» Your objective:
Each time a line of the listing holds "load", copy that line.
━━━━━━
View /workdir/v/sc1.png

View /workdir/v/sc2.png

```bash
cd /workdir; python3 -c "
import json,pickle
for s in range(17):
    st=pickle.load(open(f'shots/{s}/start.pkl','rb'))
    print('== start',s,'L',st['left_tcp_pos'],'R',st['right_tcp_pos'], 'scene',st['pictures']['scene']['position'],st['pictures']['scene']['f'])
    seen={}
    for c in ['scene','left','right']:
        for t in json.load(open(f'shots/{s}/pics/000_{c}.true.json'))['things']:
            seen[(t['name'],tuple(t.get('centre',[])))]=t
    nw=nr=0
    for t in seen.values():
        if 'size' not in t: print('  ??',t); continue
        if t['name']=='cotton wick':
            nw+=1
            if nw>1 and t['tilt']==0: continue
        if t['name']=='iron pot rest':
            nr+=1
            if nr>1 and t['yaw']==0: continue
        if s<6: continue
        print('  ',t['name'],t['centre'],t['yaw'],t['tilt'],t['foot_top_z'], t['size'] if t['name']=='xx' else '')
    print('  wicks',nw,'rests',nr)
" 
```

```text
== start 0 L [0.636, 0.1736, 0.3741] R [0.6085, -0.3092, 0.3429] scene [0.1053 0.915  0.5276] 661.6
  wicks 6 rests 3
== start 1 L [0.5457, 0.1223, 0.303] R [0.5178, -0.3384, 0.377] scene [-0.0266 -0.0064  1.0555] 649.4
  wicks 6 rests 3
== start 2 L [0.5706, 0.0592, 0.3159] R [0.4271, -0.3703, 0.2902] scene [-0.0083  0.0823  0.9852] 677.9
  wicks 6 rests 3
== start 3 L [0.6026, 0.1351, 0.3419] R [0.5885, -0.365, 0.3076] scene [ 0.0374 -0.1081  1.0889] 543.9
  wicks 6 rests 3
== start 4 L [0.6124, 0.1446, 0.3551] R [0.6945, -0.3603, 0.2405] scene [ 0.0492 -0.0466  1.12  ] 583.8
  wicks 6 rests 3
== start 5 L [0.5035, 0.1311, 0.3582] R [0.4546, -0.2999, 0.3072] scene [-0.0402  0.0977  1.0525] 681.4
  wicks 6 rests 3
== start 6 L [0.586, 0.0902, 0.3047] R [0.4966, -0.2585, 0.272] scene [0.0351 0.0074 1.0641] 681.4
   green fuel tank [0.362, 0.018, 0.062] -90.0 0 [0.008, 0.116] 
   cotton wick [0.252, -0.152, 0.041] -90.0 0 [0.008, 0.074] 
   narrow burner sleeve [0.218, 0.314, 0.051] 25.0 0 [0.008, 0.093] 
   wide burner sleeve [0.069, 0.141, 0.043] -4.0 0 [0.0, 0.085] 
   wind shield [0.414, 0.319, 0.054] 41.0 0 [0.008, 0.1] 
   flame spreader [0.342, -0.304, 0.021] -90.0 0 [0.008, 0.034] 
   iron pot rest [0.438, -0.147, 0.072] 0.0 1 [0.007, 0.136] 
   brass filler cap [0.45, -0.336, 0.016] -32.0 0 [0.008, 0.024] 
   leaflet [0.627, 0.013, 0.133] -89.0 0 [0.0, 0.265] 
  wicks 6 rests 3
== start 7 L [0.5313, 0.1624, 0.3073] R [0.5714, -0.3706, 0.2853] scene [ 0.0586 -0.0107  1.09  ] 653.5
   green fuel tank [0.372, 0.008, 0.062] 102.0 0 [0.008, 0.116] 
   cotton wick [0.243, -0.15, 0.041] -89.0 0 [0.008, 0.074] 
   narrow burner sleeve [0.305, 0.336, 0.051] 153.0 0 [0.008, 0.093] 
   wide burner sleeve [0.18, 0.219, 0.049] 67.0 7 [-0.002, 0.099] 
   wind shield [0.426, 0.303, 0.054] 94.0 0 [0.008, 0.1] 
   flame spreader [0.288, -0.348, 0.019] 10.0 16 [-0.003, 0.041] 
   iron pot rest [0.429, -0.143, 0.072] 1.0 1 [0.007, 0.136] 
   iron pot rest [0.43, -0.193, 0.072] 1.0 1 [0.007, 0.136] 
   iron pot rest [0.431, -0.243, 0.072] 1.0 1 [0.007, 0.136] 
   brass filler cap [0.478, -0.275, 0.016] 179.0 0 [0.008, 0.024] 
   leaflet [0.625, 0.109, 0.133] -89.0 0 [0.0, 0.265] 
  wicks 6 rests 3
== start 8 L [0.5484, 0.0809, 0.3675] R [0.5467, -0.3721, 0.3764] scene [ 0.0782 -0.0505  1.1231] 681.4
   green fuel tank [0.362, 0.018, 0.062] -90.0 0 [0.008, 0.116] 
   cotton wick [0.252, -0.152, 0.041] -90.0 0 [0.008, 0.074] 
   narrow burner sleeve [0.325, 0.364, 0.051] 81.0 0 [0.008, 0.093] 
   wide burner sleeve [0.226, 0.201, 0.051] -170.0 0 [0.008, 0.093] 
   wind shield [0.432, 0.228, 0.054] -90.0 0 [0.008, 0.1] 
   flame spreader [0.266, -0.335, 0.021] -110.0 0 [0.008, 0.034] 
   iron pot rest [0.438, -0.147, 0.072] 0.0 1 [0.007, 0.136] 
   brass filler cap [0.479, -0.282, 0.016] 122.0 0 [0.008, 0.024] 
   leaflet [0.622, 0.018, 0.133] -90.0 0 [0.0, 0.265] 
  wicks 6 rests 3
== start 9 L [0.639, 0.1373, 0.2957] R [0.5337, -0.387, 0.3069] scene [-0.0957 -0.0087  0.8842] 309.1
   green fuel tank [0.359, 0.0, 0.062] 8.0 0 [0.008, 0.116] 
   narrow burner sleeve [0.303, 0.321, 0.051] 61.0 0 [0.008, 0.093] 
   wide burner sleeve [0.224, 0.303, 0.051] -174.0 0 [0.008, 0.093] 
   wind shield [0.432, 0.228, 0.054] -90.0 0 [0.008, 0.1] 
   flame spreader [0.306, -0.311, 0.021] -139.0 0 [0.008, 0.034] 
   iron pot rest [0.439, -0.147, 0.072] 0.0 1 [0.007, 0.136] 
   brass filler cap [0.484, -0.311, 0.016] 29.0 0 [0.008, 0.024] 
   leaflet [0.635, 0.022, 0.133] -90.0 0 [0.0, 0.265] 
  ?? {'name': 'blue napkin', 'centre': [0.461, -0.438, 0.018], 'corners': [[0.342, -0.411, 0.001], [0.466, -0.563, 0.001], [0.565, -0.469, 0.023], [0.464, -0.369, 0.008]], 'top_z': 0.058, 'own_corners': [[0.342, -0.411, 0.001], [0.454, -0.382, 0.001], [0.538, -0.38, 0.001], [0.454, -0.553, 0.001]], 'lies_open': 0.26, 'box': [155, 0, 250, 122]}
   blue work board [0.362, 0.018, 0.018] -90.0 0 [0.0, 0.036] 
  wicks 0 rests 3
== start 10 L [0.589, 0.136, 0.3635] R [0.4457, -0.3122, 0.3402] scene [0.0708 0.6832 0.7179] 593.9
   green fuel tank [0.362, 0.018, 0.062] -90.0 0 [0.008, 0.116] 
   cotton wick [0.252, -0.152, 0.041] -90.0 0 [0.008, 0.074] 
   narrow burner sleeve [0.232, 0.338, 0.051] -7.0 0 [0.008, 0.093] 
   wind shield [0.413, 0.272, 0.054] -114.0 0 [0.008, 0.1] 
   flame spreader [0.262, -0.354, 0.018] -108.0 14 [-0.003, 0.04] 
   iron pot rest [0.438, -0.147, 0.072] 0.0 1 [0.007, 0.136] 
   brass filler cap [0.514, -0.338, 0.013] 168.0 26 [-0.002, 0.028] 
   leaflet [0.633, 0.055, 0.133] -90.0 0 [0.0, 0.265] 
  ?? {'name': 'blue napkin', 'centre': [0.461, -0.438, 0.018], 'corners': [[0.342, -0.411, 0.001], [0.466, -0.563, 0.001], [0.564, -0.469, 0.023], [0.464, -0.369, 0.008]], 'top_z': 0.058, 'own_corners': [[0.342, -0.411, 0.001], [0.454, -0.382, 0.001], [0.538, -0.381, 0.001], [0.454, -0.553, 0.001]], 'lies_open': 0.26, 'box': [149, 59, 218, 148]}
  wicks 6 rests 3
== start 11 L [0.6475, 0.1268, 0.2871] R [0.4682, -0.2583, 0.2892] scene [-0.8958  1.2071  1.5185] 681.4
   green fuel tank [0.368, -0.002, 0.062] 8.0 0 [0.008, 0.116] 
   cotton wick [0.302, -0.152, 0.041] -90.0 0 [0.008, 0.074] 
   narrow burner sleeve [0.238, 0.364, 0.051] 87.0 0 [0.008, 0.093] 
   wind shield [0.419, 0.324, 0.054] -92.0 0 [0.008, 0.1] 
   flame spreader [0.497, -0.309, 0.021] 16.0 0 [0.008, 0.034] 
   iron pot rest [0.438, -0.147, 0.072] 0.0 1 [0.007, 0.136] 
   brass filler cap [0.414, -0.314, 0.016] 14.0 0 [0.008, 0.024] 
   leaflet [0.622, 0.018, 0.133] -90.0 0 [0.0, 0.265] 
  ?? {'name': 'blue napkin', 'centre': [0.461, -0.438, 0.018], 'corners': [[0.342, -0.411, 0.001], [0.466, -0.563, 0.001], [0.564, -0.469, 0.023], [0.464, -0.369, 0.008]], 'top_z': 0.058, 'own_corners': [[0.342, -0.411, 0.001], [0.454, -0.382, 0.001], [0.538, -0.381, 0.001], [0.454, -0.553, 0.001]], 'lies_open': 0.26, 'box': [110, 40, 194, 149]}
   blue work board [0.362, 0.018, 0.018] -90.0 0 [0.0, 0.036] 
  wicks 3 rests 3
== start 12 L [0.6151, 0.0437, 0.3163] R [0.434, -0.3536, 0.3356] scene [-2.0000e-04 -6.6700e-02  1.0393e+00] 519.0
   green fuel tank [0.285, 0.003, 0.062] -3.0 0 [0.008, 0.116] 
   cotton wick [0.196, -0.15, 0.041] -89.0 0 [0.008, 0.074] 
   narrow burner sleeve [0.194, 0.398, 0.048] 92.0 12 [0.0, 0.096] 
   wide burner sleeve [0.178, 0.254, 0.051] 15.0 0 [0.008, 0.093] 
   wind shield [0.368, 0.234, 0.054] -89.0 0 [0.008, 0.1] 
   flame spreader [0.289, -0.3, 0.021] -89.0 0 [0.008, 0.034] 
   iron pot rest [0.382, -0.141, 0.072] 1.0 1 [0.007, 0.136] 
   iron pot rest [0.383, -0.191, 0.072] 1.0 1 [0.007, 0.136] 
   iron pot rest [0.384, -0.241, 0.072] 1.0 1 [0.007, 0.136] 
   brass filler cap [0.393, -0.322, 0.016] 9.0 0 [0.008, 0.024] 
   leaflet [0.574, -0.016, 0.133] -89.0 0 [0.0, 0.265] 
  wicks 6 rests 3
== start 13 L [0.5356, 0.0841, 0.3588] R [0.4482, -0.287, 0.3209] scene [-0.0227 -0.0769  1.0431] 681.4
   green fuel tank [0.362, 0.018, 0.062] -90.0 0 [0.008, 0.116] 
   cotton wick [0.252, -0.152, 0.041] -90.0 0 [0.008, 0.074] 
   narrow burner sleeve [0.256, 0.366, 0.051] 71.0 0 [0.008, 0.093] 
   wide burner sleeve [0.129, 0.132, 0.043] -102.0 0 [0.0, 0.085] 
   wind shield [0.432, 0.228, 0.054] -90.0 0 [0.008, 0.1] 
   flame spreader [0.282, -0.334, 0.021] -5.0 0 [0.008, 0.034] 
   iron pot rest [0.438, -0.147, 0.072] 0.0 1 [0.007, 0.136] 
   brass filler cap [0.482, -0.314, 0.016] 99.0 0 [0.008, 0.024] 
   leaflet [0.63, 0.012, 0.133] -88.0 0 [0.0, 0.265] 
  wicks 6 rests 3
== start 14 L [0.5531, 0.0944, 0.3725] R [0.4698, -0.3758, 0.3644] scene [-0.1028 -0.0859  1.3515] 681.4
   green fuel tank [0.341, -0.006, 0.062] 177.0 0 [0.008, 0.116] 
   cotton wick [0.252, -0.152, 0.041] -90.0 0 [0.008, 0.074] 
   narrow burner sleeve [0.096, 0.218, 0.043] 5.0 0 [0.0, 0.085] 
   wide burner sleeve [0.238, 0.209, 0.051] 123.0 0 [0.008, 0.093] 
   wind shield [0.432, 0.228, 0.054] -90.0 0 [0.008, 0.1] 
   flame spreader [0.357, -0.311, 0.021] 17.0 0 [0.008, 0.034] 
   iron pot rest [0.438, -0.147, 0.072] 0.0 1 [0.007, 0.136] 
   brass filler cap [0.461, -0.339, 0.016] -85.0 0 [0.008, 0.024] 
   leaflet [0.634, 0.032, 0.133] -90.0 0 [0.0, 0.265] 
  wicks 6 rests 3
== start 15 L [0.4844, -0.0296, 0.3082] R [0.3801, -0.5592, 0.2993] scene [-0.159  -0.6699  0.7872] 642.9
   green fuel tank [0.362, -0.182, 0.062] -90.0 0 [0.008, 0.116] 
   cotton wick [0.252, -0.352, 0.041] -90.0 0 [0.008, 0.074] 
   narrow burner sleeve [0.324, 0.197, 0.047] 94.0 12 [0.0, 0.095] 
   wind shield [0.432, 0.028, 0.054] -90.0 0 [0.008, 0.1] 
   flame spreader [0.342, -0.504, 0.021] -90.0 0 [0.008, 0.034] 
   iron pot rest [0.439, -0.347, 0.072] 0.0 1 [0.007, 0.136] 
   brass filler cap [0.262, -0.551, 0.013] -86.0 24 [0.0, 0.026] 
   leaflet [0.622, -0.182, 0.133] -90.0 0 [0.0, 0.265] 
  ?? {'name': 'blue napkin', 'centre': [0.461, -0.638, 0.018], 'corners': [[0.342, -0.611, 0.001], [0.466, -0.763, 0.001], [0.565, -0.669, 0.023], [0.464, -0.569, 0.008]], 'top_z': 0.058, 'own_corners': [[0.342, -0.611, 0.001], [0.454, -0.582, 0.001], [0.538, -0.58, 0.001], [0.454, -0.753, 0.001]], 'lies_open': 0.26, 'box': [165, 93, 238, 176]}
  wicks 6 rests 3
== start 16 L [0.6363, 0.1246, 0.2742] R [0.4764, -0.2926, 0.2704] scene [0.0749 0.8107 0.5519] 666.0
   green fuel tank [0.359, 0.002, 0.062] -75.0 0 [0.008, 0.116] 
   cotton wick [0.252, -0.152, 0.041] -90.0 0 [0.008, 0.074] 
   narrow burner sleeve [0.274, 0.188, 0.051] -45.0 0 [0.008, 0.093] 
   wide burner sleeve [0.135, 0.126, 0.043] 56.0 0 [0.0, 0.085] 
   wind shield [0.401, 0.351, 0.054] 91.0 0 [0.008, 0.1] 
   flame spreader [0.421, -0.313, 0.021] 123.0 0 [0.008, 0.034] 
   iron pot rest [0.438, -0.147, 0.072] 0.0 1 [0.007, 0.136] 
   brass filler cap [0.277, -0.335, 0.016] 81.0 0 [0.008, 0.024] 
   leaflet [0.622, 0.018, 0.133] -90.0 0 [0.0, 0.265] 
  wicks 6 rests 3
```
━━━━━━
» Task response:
    st=pickle.load(open(f'shots/{s}/start.pkl','rb'))
        for t in json.load(open(f'shots/{s}/pics/000_{c}.true.json'))['things']:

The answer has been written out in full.